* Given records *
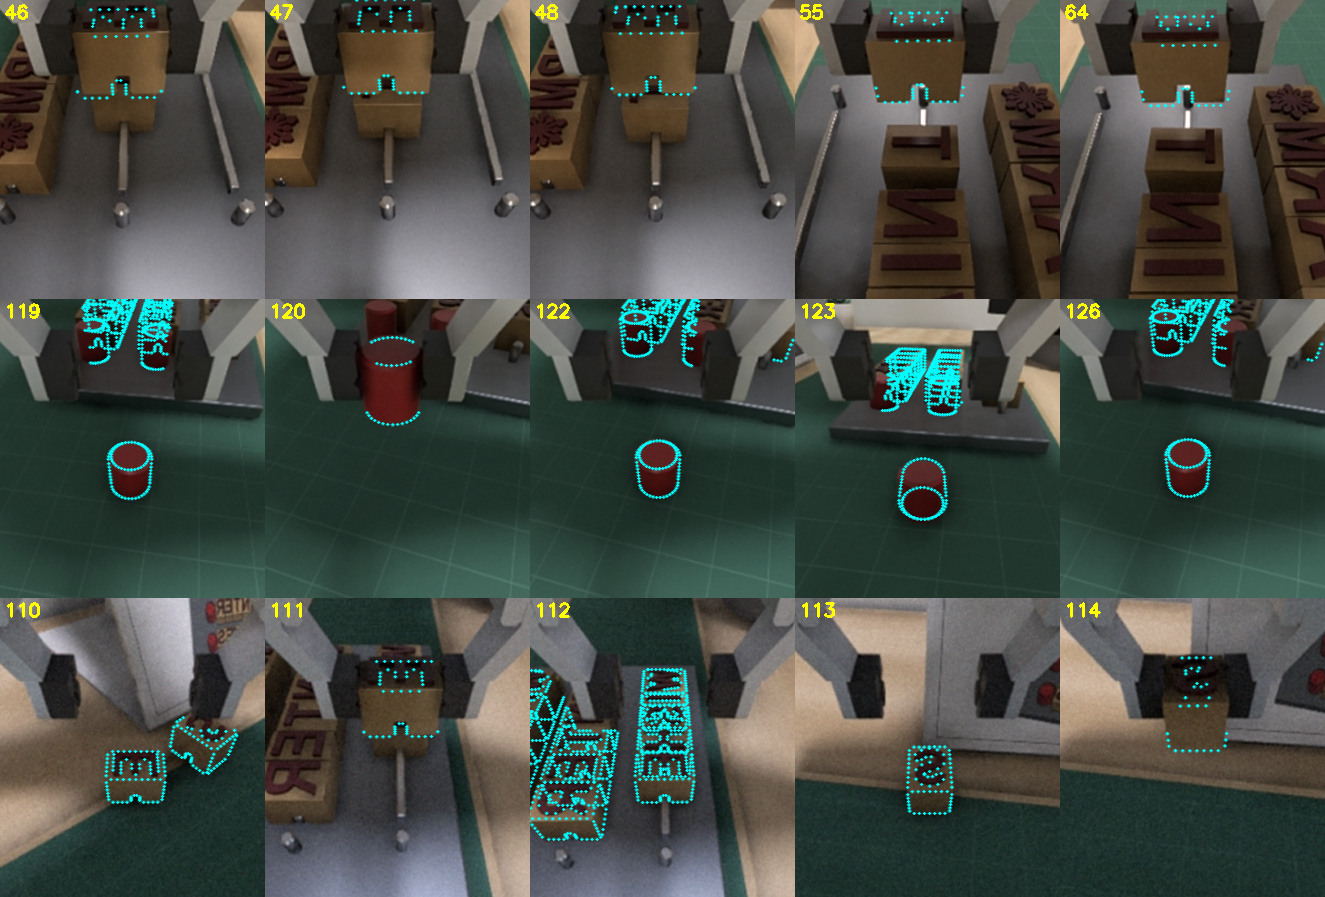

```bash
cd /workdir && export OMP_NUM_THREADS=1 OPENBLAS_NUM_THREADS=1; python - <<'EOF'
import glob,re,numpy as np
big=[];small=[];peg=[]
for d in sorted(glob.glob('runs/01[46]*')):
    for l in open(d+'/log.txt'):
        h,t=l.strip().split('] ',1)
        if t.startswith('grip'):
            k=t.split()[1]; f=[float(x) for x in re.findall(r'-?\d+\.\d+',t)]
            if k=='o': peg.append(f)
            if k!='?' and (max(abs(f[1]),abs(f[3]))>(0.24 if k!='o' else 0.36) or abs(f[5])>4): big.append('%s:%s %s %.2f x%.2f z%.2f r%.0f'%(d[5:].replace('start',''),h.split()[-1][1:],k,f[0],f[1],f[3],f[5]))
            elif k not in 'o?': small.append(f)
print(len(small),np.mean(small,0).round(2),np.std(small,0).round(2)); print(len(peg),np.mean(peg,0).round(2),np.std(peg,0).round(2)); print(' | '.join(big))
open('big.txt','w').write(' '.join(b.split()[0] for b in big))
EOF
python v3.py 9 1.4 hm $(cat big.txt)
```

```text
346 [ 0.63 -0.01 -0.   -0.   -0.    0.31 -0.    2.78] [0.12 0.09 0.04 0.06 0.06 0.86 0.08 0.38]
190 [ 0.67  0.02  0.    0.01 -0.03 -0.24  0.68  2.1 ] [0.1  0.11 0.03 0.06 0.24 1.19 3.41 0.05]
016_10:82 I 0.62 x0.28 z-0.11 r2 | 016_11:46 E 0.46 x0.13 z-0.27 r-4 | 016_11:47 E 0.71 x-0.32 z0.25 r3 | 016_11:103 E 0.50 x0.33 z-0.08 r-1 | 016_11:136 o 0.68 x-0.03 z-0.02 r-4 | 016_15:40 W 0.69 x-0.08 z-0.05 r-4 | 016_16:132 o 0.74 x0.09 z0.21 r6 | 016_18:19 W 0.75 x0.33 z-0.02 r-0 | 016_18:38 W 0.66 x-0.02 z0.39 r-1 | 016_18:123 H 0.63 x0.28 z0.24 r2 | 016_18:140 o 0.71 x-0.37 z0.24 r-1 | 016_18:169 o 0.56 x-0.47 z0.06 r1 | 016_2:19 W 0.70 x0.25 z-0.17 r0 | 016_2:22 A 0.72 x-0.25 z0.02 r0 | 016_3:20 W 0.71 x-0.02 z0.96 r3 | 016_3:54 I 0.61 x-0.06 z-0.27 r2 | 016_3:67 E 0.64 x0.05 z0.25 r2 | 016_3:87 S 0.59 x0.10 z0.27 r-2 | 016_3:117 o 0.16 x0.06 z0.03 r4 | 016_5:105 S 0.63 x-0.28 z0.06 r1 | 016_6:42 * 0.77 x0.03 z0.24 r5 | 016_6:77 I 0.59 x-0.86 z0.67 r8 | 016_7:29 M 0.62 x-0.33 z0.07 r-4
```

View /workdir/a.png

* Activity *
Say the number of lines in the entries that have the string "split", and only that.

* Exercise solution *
4